For technology to be perceived as a genuine aid, it must be both practically functional and emotionally grounded within the care culture. When nurses trust the tool, both efficiency and communication quality improve. Digital tools work best as a complement to human interaction – not a replacement – and reach their full potential only when healthcare organizations actively invest in implementation, training, and continuous reflection.
Language barriers are also a leadership issue. Research on language barriers between nurses and patients shows that multilingual nurses are rarely consulted during the implementation of interpreting systems or translation processes, despite often possessing valuable experiential knowledge. At the same time, cultural competence and deeper insight into its importance are frequently lacking at leadership levels, which risks reducing issues of language and understanding to technical matters rather than ethical ones.

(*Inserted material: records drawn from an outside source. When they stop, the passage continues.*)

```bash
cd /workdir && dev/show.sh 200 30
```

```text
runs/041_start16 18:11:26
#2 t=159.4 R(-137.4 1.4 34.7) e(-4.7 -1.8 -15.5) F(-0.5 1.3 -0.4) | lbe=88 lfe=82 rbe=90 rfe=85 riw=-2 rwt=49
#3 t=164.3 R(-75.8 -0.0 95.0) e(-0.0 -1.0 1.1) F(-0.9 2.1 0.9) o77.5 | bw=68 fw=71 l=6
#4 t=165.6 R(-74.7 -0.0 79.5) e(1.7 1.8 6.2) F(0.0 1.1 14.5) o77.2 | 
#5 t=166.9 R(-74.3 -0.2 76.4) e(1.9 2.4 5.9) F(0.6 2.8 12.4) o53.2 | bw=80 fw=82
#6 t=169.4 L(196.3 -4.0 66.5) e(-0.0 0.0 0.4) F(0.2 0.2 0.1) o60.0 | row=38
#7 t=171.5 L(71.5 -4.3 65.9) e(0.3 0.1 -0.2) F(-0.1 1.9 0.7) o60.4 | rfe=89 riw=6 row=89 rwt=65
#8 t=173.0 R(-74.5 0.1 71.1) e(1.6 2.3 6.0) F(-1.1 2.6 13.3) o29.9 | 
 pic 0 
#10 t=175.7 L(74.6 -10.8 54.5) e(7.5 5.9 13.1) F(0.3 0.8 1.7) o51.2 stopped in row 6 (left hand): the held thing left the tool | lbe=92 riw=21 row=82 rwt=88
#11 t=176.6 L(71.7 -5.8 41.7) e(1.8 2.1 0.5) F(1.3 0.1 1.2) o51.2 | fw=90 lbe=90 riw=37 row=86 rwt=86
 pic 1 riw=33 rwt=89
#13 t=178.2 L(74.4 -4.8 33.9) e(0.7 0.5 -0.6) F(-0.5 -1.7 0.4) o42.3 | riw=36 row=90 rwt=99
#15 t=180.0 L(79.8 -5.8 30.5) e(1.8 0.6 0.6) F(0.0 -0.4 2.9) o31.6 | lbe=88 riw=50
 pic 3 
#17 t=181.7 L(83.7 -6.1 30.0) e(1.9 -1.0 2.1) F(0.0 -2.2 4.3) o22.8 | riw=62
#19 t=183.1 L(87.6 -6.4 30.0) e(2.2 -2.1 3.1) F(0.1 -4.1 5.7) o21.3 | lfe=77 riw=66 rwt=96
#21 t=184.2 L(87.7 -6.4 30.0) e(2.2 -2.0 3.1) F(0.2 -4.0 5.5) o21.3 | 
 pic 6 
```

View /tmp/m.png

In palliative care, leadership must create conditions for reflection, supervision, and ethical awareness in linguistically complex encounters. Communication must be recognized as a component of care quality – not as a temporary challenge. Caring leadership must also acknowledge the courage of staff. When nurses are given the mandate to use technological tools as support for human conversations, a culture of trust is fostered rather than one of control. Only then can technology truly become caring.
Multilingual nurses are also an underutilized resource. When their linguistic and cultural competence is recognized – not merely as practical assistance but as part of the learning and development of care – healthcare culture as a whole is strengthened in its ability to communicate equitably. Leadership’s responsibility then becomes creating structures where multilingualism and reflection are seen as assets rather than exceptions.
When leadership enables safety and reflection, technology does not become a filter between people, but a support for the courage to meet one another.
The pilot phase will continue through autumn 2025 and will be followed by an evaluation using surveys completed by patients, family members, and healthcare professionals. The results will form the basis for recommendations for further development and broader implementation across palliative care services.
The goal is clear: Every person, regardless of language, has the right to understand and be understood – even in life’s final conversations.